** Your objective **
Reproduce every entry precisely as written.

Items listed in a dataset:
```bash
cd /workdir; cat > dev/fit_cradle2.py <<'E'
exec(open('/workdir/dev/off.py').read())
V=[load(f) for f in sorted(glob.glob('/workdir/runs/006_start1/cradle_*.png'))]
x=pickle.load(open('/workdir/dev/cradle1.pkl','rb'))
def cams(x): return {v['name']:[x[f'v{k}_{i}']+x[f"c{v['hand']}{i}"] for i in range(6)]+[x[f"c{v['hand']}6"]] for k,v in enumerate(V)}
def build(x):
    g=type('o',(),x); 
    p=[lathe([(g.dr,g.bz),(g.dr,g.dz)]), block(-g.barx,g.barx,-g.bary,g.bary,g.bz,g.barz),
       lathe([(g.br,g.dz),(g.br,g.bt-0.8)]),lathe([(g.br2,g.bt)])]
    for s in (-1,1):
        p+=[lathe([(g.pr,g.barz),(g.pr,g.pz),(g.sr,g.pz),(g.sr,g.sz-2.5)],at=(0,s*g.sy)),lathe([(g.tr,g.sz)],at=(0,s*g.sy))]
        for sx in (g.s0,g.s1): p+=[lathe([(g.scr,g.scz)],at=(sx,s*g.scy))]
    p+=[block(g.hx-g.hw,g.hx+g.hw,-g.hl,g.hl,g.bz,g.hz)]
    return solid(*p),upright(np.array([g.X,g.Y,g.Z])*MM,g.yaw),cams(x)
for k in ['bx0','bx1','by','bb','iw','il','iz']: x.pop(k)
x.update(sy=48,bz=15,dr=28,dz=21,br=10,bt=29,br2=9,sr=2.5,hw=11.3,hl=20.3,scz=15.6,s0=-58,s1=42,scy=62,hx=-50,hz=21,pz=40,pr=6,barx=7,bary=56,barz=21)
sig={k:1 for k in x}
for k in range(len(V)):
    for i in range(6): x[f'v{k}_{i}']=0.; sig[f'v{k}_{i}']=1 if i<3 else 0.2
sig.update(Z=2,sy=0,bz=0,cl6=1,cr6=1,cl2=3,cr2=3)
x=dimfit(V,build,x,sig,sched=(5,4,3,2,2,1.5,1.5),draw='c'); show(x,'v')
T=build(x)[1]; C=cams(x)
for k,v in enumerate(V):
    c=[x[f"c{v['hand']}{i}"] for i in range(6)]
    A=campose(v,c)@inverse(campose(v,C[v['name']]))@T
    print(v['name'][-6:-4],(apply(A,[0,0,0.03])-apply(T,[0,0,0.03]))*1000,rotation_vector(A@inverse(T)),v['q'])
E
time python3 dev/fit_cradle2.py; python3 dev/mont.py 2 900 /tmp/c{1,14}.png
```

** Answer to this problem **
```bash
cd /workdir; cat > dev/fit_cradle2.py <<'E'
exec(open('/workdir/dev/off.py').read())
V=[load(f) for f in sorted(glob.glob('/workdir/runs/006_start1/cradle_*.png'))]
x=pickle.load(open('/workdir/dev/cradle1.pkl','rb'))
def cams(x): return {v['name']:[x[f'v{k}_{i}']+x[f"c{v['hand']}{i}"] for i in range(6)]+[x[f"c{v['hand']}6"]] for k,v in enumerate(V)}
def build(x):
    g=type('o',(),x); 
    p=[lathe([(g.dr,g.bz),(g.dr,g.dz)]), block(-g.barx,g.barx,-g.bary,g.bary,g.bz,g.barz),
       lathe([(g.br,g.dz),(g.br,g.bt-0.8)]),lathe([(g.br2,g.bt)])]
    for s in (-1,1):
        p+=[lathe([(g.pr,g.barz),(g.pr,g.pz),(g.sr,g.pz),(g.sr,g.sz-2.5)],at=(0,s*g.sy)),lathe([(g.tr,g.sz)],at=(0,s*g.sy))]
        for sx in (g.s0,g.s1): p+=[lathe([(g.scr,g.scz)],at=(sx,s*g.scy))]
    p+=[block(g.hx-g.hw,g.hx+g.hw,-g.hl,g.hl,g.bz,g.hz)]
    return solid(*p),upright(np.array([g.X,g.Y,g.Z])*MM,g.yaw),cams(x)
for k in ['bx0','bx1','by','bb','iw','il','iz']: x.pop(k)
x.update(sy=48,bz=15,dr=28,dz=21,br=10,bt=29,br2=9,sr=2.5,hw=11.3,hl=20.3,scz=15.6,s0=-58,s1=42,scy=62,hx=-50,hz=21,pz=40,pr=6,barx=7,bary=56,barz=21)
sig={k:1 for k in x}
for k in range(len(V)):
    for i in range(6): x[f'v{k}_{i}']=0.; sig[f'v{k}_{i}']=1 if i<3 else 0.2
sig.update(Z=2,sy=0,bz=0,cl6=1,cr6=1,cl2=3,cr2=3)
x=dimfit(V,build,x,sig,sched=(5,4,3,2,2,1.5,1.5),draw='c'); show(x,'v')
T=build(x)[1]; C=cams(x)
for k,v in enumerate(V):
    c=[x[f"c{v['hand']}{i}"] for i in range(6)]
    A=campose(v,c)@inverse(campose(v,C[v['name']]))@T
    print(v['name'][-6:-4],(apply(A,[0,0,0.03])-apply(T,[0,0,0.03]))*1000,rotation_vector(A@inverse(T)),v['q'])
E
time python3 dev/fit_cradle2.py; python3 dev/mont.py 2 900 /tmp/c{1,14}.png
```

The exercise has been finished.